07 novembro 2013

 

A Europa usurária


 

 

Um tema omnipresente nas instâncias políticas portuguesas é o de que vivemos com soberania limitada, por causa das condições que nos são impostas pela troika. A governação do país serve-se, aliás, disso para justificar todas as politicas de retrocesso.

Nessa linha, o vice-primeiro-ministro, aquando da apresentação do seu famoso guião da reforma do Estado, chegou a comparar a situação à perda da independência, em 1580, e a saída da troika, à restauração da mesma independência, que equiparou a 1640.

Ora, a troika é composta por três entidades: a Comissão Europeia, o Banco Central Europeu e o FMI. Duas dessas entidades são, portanto, instituições da União Europeia.

Sabemos como a troika tem agido connosco: uma inflexibilidade a toda a prova, ao mesmo tempo que passa a vida a exigir flexibilidade, ou seja, recuo da legislação laboral, retrocesso nos salários, nas pensões e nas prestações sociais, desmantelamento do Estado social.

Se é verdade que o FMI não é uma instituição europeia, também é verdade que Bruxelas se tornou o símbolo dessa inflexibilidade, não recuando um milímetro nas exigências do cumprimento das metas da dívida e até mais do que isso: nas exigências de uma austeridade asfixiante e destruidora de todos os avanços conseguidos em matéria dos direitos económicos, sociais e culturais.
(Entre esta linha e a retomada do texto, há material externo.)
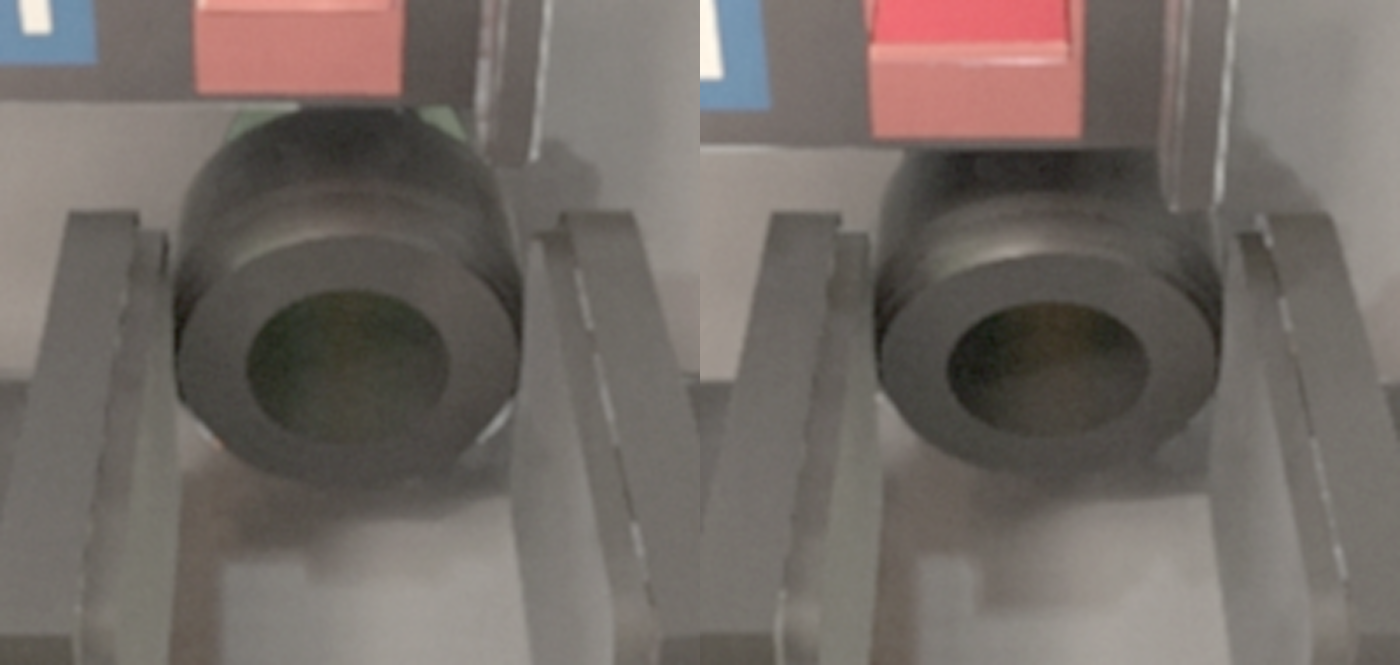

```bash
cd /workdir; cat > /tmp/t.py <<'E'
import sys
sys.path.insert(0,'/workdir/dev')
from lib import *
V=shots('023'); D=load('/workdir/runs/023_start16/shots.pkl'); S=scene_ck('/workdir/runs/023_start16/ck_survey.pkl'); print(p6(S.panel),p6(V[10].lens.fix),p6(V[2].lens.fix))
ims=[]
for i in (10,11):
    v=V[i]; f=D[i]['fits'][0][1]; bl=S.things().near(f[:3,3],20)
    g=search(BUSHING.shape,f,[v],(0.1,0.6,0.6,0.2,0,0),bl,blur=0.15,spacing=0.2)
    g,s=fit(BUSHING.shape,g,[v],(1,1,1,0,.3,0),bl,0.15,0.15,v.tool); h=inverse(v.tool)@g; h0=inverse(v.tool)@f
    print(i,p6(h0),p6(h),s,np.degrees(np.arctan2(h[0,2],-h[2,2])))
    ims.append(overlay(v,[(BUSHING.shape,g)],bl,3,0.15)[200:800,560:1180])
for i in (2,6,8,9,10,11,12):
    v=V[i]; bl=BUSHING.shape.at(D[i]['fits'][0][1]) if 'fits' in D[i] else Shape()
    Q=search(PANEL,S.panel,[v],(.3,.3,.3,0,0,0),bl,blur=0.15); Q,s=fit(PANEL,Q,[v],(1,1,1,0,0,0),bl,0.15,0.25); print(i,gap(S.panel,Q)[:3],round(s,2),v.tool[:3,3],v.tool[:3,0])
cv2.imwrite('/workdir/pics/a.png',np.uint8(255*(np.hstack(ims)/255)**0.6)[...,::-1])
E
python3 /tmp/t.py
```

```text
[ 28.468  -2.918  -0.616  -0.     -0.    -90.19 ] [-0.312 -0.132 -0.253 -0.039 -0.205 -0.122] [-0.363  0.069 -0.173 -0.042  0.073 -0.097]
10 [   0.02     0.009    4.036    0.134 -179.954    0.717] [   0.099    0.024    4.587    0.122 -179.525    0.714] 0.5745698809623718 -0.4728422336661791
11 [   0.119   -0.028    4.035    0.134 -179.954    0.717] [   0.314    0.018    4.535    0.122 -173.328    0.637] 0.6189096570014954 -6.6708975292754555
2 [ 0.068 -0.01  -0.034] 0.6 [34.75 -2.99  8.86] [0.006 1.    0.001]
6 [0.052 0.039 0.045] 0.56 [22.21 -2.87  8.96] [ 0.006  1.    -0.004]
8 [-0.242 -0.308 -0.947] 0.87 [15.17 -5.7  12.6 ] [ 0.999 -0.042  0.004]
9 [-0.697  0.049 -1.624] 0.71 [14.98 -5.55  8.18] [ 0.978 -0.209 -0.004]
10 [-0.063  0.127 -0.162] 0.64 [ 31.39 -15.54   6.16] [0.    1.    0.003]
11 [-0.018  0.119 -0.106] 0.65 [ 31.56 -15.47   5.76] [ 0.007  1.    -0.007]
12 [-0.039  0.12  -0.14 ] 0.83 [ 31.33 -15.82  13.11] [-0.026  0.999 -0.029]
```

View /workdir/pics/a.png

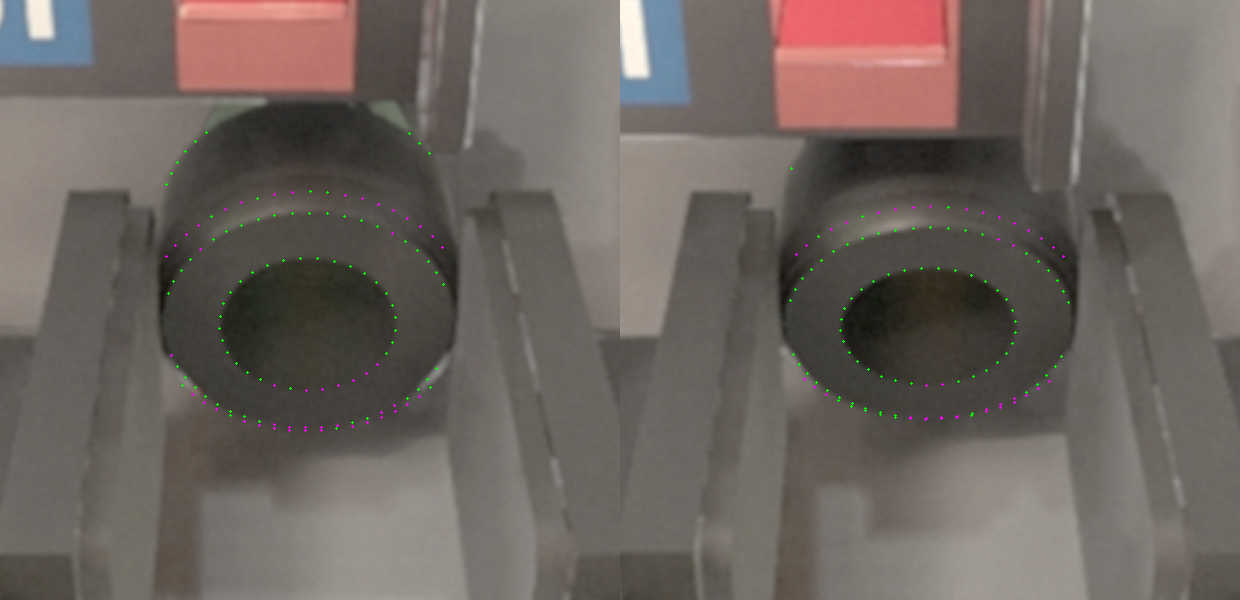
Há mesmo certas personalidades do grupo dos eurocratas de Bruxelas que se tornaram sinistras pelo modo como manifestam essas exigências, na defesa intransigente dos interesses dos credores e dos seus juros, contra os mais elementares direitos de uma vida digna para os portugueses.

É afrontoso que um chefe da troika, que defende o aumento da idade da reforma para países como o nosso, para além das medidas de austeridade referidas, se tenha reformado há poucos dias com 61 anos de idade, com uma pensão de reforma que rondará os € 10.000,00, continuando a trabalhar como conselheiro e auferindo por isso mais uma batelada todos os meses.  

É caso para perguntar que raio de Europa é esta que nos esmifra desta maneira e que nos põe a pata em cima. Uma Europa que o vice-primeiro-ministro diz querer ver pelas costas, saudando a saída de duas das principais instituições que compõem a troika como a recuperação da nossa independência.

É caso para perguntar por quê tanta vassalagem para com estas entidades e tanta tibieza nas negociações com elas. E por quê tanto afã dos países periféricos em  manterem-se separados uns dos outros, em vez de se juntarem e fazerem frente a esta Europa usurária, como lhe chamou, premonitoriamente, Miguel Torga, no derradeiro volume do seu Diário: “Tenho como certo que Maastricht há-de ser uma nódoa indelével na memória da Europa, envergonhada de, no  curso da sua gloriosa história, ter trocado neste triste momento o calor do seu génio criador pela febre usurária e, nas próprias assembleias onde prega a boa nova das regras comunitárias, fintar de mil maneiras os parceiros”.